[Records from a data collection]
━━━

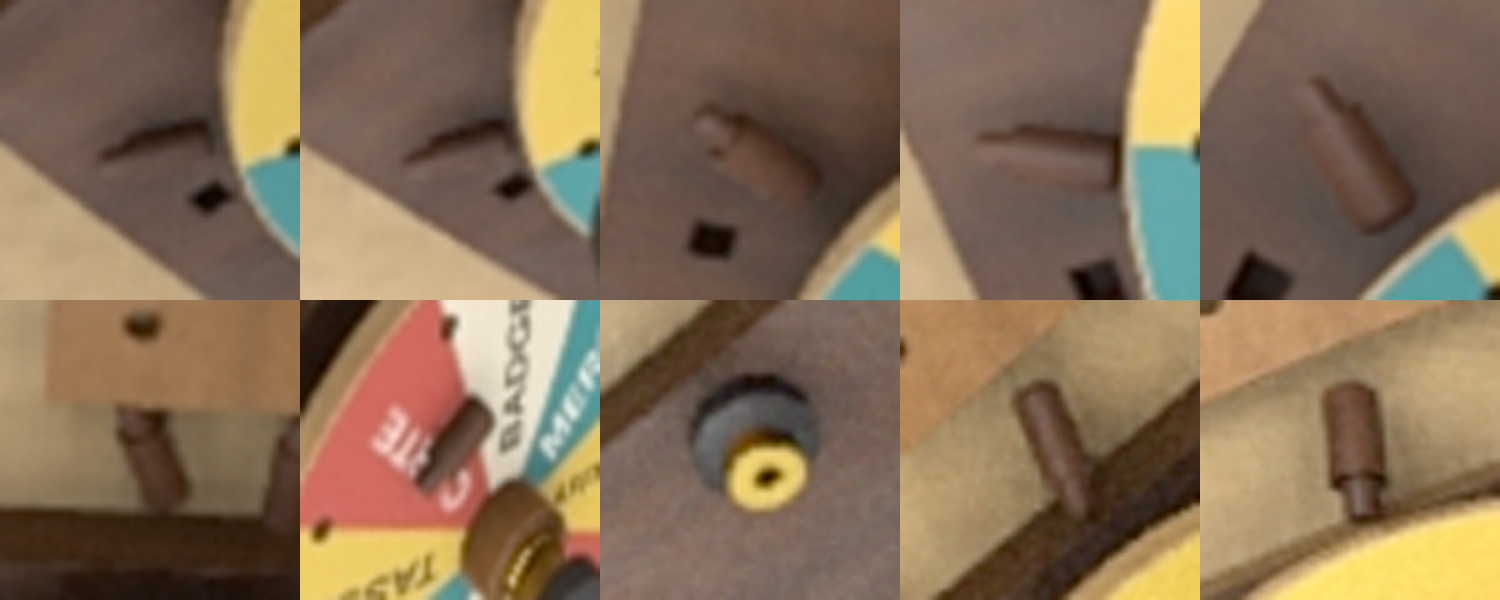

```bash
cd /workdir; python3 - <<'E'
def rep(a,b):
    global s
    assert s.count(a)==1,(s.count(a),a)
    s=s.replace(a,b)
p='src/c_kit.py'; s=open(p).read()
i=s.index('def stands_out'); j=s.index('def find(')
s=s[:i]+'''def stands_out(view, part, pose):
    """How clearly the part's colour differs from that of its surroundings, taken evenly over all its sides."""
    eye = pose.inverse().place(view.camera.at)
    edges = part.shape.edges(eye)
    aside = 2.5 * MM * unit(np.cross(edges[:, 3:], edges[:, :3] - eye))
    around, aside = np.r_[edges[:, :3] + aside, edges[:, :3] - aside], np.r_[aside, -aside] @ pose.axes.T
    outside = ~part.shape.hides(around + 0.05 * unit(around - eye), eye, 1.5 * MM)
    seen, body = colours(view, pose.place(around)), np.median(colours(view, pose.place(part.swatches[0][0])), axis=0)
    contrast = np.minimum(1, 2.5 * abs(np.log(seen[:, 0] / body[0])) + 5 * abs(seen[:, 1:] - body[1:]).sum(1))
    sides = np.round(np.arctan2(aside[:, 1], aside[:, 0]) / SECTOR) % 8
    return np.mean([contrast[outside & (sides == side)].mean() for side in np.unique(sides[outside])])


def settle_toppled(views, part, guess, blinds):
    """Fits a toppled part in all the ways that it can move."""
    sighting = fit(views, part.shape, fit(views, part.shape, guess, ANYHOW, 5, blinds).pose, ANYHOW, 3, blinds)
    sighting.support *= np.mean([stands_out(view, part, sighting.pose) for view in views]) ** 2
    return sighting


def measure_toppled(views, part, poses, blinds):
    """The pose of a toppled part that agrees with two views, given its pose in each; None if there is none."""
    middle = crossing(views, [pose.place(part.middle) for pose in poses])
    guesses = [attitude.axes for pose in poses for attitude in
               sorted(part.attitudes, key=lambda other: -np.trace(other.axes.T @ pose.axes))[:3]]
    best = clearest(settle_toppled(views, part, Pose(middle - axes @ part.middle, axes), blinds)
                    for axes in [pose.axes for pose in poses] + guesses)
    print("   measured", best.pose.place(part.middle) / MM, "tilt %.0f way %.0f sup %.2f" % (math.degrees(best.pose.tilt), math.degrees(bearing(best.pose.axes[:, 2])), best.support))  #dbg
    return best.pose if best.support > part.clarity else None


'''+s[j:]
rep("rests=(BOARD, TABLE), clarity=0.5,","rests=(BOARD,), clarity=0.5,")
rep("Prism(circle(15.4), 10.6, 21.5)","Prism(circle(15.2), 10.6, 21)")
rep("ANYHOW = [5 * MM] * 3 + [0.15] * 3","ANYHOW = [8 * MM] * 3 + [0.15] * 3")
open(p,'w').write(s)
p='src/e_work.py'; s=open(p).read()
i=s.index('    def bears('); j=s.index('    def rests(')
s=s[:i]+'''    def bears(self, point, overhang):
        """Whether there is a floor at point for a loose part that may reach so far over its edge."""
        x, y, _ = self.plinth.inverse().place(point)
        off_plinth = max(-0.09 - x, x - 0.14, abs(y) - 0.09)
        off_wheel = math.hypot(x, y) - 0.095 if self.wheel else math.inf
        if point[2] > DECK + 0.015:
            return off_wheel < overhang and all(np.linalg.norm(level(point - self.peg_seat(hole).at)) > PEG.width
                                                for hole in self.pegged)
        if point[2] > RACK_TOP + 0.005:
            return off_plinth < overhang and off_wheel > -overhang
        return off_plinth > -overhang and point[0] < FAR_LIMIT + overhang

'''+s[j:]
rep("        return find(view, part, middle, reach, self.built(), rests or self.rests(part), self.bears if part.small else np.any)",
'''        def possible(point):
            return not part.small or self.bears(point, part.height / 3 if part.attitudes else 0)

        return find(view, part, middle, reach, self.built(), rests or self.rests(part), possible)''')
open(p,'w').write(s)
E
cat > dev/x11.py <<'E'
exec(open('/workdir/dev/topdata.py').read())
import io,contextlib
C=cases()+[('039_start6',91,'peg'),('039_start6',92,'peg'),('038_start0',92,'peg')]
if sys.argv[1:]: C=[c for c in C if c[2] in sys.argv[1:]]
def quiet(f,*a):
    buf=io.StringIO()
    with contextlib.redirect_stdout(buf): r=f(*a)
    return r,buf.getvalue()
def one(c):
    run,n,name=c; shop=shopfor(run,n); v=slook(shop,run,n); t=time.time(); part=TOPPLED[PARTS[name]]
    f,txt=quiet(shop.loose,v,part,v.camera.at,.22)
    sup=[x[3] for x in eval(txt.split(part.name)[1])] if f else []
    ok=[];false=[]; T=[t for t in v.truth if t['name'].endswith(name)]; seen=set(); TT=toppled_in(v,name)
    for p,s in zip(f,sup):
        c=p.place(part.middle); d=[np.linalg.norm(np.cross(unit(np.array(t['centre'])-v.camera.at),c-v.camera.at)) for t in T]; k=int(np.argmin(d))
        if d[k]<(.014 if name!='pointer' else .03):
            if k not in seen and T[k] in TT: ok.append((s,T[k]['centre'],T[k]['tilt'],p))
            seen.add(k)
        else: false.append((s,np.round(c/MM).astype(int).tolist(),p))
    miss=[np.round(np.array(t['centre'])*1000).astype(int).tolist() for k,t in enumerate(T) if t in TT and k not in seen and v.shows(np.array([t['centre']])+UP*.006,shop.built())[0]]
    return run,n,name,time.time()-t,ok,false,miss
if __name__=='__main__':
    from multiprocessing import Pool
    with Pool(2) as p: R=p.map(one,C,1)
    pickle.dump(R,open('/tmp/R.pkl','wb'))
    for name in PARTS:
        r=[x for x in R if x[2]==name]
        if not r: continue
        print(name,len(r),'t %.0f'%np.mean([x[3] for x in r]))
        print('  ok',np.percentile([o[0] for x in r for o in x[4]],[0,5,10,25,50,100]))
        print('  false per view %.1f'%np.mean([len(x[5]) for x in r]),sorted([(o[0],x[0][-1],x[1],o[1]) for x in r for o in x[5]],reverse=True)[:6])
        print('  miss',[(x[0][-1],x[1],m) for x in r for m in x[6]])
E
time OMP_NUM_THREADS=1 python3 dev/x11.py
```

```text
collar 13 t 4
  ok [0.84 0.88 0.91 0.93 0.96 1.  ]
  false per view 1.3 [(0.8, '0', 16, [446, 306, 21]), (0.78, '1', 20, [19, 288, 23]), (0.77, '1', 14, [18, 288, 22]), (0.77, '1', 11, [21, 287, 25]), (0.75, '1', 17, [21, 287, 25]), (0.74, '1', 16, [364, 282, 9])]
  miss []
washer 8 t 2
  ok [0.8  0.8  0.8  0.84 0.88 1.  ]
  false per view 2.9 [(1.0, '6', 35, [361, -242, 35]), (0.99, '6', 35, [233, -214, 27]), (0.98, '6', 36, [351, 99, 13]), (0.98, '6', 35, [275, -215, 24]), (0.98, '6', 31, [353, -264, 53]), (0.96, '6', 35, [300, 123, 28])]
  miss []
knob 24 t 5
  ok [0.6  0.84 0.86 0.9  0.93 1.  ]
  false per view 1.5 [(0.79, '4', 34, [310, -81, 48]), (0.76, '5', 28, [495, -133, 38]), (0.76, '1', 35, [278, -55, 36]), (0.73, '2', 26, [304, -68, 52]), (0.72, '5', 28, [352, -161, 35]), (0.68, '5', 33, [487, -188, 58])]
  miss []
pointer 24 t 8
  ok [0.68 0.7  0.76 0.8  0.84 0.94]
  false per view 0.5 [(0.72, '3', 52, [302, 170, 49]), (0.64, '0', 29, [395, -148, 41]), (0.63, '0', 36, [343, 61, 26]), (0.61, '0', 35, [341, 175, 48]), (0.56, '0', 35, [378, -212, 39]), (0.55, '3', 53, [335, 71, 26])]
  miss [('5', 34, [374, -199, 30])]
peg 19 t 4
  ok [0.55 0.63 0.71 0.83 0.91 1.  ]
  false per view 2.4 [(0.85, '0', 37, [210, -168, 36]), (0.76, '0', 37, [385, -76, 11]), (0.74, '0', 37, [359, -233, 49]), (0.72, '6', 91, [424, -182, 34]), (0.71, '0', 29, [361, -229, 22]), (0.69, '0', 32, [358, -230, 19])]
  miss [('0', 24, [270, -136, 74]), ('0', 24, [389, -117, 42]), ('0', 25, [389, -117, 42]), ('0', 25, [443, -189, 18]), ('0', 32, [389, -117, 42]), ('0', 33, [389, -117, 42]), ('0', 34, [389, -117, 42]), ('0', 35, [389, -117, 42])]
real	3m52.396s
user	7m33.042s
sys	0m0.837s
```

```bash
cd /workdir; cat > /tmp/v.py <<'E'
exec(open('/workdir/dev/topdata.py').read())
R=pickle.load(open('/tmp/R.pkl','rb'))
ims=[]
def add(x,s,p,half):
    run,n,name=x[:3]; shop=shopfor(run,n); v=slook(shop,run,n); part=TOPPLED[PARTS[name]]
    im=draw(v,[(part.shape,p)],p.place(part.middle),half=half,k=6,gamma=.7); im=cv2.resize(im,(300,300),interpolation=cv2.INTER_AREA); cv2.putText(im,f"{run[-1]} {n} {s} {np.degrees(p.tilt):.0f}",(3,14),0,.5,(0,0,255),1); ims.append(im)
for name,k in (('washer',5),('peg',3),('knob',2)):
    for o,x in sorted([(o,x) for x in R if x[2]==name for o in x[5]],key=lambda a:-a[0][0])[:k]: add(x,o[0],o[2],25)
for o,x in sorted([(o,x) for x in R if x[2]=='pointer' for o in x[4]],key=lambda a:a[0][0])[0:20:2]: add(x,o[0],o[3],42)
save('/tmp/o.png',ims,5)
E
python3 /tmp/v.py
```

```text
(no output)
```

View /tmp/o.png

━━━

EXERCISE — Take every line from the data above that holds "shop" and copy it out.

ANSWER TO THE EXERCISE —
    run,n,name=c; shop=shopfor(run,n); v=slook(shop,run,n); t=time.time(); part=TOPPLED[PARTS[name]]
    f,txt=quiet(shop.loose,v,part,v.camera.at,.22)
    miss=[np.round(np.array(t['centre'])*1000).astype(int).tolist() for k,t in enumerate(T) if t in TT and k not in seen and v.shows(np.array([t['centre']])+UP*.006,shop.built())[0]]
    run,n,name=x[:3]; shop=shopfor(run,n); v=slook(shop,run,n); part=TOPPLED[PARTS[name]]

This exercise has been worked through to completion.